Когда звук шагов Умара стих, Ливий в очередной раз поднес чашку к губам и посмотрел на Фуада.

— Ну что, сынок? Будем играть в молчанку? Или расскажешь мне, почему ты убил Тарека Бадара? Бедняга наконец-то женился и целую неделю мужественно воздерживался от похищения красавиц из заведения Брике. В городе поговаривают, что я приложил к его смерти руку. У твоих щенков слишком длинные языки. Разве я не учил тебя тому, что подчиненных нужно держать в узде? Кое-кому из них не помешало бы воткнуть нож в задницу. Мой опыт показывает, что после этого люди болтают пореже и выбирают слова перед тем, как открыть рот.

— Я убил Тарека Бадара потому, что после твоего возвращения у него начались серьезные проблемы с памятью. Он забыл, кому на самом деле принадлежит этот город, и благодаря кому он все это время безнаказанно таскал у Брике шлюх.

— Но теперь он, разумеется, все вспомнил и больше не будет доставлять тебе неприятности. — Халиф вернул пустую чашку на стол. — Посмотри на себя, Фуад. Полюбуйся на своих друзей, каждый из которых перегрызет тебе глотку при первой же возможности. На Валентина, которого ты отправил восвояси — и который вернулся с видом побитой собаки, а ты его принял. Что произошло с тобой за эти десять лет? Из каких глубин твоей души вылез трусливый сукин сын, и почему из его памяти стерлись все понятия о чести? Я могу понять, почему ты предал меня, я знаю, что ты всегда мне завидовал и мечтал занять мое место. Но Эоланта? Как ты мог пасть так низко? Даже Аднан, убивавший за одно неверное слово, никогда не трогал женщин своих врагов. Врагов! — Он горько рассмеялся и потрепал ворот рубашки так, будто у него случился внезапный приступ удушья. — Посмотри, до чего довела твоя жажда власти. Когда-то мы ели из одной тарелки, а теперь сидим здесь и готовы прирезать друг друга. Мне больно вспоминать и о твоем предательстве, и об Эоланте. Но это не самое плохое. Бог с ней, с тюрьмой, да и с Эолантой тоже. Я давным-давно перестал считать проведенные за решеткой года и когда-нибудь найду женщину, которую полюблю, хотя подобную ей вряд ли встречу. Я смотрю на тебя и не могу поверить в то, что так ошибался. В человеке, которого я когда-то называл своим преемником, я вижу слизняка. Все мои наставления прошли мимо твоих ушей. Если бы в тебе осталась хотя бы капля уважения, ты бы пришел ко мне лично. С пистолетом или с ножом. И тогда бы я сказал: да, в этом парне что-то есть. Он пытался убить меня в тюрьме, и не раз, но я прощу ему это, потому что в итоге он совершил достойный мужчины поступок. Но он этого не сделал. И теперь мы изображаем мирных курочек, усевшись за столом Умара Саркиса. Вот как решают проблемы в криминальном мире в наши дни. Вместо законов чести и ножа — хренова дипломатия.

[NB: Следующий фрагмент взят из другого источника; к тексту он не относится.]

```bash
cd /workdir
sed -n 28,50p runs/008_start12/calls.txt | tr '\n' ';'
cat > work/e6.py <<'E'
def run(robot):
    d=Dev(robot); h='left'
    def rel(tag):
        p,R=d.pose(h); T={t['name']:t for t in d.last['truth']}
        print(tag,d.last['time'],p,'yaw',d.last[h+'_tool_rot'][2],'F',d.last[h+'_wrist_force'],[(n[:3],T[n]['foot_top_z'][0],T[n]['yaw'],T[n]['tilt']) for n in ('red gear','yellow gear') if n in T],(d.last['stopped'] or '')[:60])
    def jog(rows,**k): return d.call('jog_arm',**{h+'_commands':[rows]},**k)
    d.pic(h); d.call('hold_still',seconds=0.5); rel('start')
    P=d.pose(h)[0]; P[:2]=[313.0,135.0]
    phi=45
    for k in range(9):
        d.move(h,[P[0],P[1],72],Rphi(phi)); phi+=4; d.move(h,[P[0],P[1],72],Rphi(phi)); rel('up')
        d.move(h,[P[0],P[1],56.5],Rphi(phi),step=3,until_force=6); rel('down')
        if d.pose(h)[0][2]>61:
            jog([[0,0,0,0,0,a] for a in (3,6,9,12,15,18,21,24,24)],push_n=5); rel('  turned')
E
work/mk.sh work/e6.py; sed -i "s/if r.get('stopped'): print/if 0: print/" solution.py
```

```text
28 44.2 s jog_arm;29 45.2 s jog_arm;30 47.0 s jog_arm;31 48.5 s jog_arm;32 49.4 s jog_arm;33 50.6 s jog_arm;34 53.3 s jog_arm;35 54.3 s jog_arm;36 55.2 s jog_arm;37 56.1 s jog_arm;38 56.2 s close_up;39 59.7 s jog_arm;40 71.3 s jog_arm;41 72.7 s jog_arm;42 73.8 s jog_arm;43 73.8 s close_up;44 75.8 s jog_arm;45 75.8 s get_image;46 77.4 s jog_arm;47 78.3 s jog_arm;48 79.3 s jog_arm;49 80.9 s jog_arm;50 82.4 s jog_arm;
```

Фуад молчал, уставившись на крохотное пятно от кофе на белоснежной скатерти. Он провел рядом с этим человеком много лет, но так и не понял его до конца. Так и не научился считывать его эмоции, так и не научился предугадывать его шаги. Но, что еще хуже, слова Ливия Хиббинса по-прежнему действовали на собеседника как ушат ледяной воды, вылитый на голову посреди ночи. Пара брошенных фраз могла сломить любую оборону и пробуждала чувство вины даже в том случае, если до этого ты был хозяином положения.

— Ты ничего не знаешь, Халиф, — наконец проговорил он тихо. — Дело не во мне, не в предательстве и не в Эоланте.

Ливий достал из кармана брюк пачку сигарет.

— Ну так объясни мне, в чем дело, сынок. Я внимательно слушаю.

На один короткий миг Фуад решил, что пришло время рассказать все. Поведать о том, какой уродливой на самом деле была эта история. О том, благодаря кому король угодил в тюрьму, и что предшествовало той знаменательной ночи, когда полиция явилась на его виллу. О том, что змей в этом клубке намного больше, чем думает Халиф, и всем им следовало бы вести себя осторожнее. Но он знал, что не сделает этого по одной простой причине: ему чертовски хочется остаться в живых. И, пока у него есть хотя бы минимальный шанс потоптать эту землю еще денек-другой, он будет свято хранить свой секрет. Общий секрет.

— Дело прошлое.

Бросив на него насмешливый взгляд, собеседник прикурил от зажженной спички и опустил ее в чашку.